Industry experts note that the Nigerian music scene has the potential to support numerous budding artistes and contribute significantly to the economy, but there is a gap in support and infrastructure.

Various emerging musicians share their experiences, highlighting challenges like the absence of financial backing, talent development, limited royalty systems, and distribution struggles.

One of the musicians, Ebuka Hillary, known as EbukaSongs, under Spotlite Nation, emphasises the need for genuine support and encouragement for upcoming artistes, especially in the gospel genre.

While Lillian Iheonunekwu, stage name Lilcassie, points out the difficulties faced in the industry, such as the lack of necessary contacts and the exhaustion of self-promotion as an independent artist.
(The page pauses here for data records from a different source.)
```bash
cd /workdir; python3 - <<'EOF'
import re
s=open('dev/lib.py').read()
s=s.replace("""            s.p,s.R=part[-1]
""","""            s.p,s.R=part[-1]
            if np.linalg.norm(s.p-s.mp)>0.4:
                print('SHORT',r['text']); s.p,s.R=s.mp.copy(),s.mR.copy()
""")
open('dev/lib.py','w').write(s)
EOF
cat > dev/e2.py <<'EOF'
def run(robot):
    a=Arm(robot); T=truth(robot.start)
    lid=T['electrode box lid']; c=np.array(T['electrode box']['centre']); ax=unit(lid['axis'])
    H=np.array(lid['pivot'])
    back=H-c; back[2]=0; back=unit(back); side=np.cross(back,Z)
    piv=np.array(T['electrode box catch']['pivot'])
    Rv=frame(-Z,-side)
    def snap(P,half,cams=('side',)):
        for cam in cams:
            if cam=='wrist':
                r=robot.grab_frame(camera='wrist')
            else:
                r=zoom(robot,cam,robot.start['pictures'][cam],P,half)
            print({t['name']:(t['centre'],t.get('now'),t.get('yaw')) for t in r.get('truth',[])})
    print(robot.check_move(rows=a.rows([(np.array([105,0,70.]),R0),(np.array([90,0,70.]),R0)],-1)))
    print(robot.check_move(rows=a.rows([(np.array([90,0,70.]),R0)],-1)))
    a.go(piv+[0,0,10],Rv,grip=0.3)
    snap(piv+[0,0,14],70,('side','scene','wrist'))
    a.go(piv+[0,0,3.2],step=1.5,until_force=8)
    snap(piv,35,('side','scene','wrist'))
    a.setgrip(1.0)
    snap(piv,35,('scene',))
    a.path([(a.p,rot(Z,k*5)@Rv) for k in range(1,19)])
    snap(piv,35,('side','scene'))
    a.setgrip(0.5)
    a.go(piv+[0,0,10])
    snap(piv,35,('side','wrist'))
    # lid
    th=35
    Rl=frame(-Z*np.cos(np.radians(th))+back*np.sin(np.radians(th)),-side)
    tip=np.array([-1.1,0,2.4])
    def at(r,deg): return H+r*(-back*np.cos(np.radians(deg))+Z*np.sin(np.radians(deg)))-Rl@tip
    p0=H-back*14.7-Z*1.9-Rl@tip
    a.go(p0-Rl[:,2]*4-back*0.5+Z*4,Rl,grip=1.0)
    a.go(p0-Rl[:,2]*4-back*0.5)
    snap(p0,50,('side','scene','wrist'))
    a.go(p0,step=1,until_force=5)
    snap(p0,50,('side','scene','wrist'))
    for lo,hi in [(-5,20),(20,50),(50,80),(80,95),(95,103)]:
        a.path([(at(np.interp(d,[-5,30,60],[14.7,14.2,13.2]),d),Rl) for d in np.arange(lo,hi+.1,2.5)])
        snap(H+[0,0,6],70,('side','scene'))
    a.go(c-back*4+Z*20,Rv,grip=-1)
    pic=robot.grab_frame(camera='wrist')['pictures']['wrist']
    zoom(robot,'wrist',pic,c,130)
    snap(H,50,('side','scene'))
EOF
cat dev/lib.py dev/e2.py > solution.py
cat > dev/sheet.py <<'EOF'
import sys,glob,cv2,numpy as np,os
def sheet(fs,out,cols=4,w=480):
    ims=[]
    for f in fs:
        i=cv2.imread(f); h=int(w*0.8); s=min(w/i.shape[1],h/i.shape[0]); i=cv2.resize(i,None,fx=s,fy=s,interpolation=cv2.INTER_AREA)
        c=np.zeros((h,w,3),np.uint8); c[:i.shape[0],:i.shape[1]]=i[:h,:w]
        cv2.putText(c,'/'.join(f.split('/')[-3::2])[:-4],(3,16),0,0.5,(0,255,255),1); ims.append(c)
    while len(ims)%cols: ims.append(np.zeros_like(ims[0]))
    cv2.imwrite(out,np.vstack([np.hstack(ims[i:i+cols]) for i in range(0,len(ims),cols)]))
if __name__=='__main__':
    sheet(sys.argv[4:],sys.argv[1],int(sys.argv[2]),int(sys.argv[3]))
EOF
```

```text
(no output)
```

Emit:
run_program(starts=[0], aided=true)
Omotola Omodanisi and Sola Chinedu stress the challenges of financial constraints, team building difficulties, and the struggle to gain recognition without sufficient resources or support.

Moreover, emerging artistes like Arinze Nnamdi and Ifechukwu Raymond bemoan the lack of industry support and the uphill battle to get noticed in a competitive and sometimes unfair music landscape.

Highlighting the broader impacts, Oladipupo Lawal from Santabella Group raises concerns about the overshadowing of local talent by international companies, affecting exposure and opportunities for Nigerian artists.

Deji Awokoya of Megaelectrics emphasises the importance of perseverance and skill development over the pursuit of quick fame, urging young musicians to focus on honing their craft within local communities first.

As the industry continually evolves, DJ Lextino and Siino, an Afropop artiste, underline the growing challenges faced by emerging talents and the need for better support structures and investment in music education and infrastructure.

Industry veteran Dare Art Alade stresses the collaborative effort needed to uplift budding musicians, underscoring the importance of community support and mentorship in nurturing the next generation of Nigerian music stars.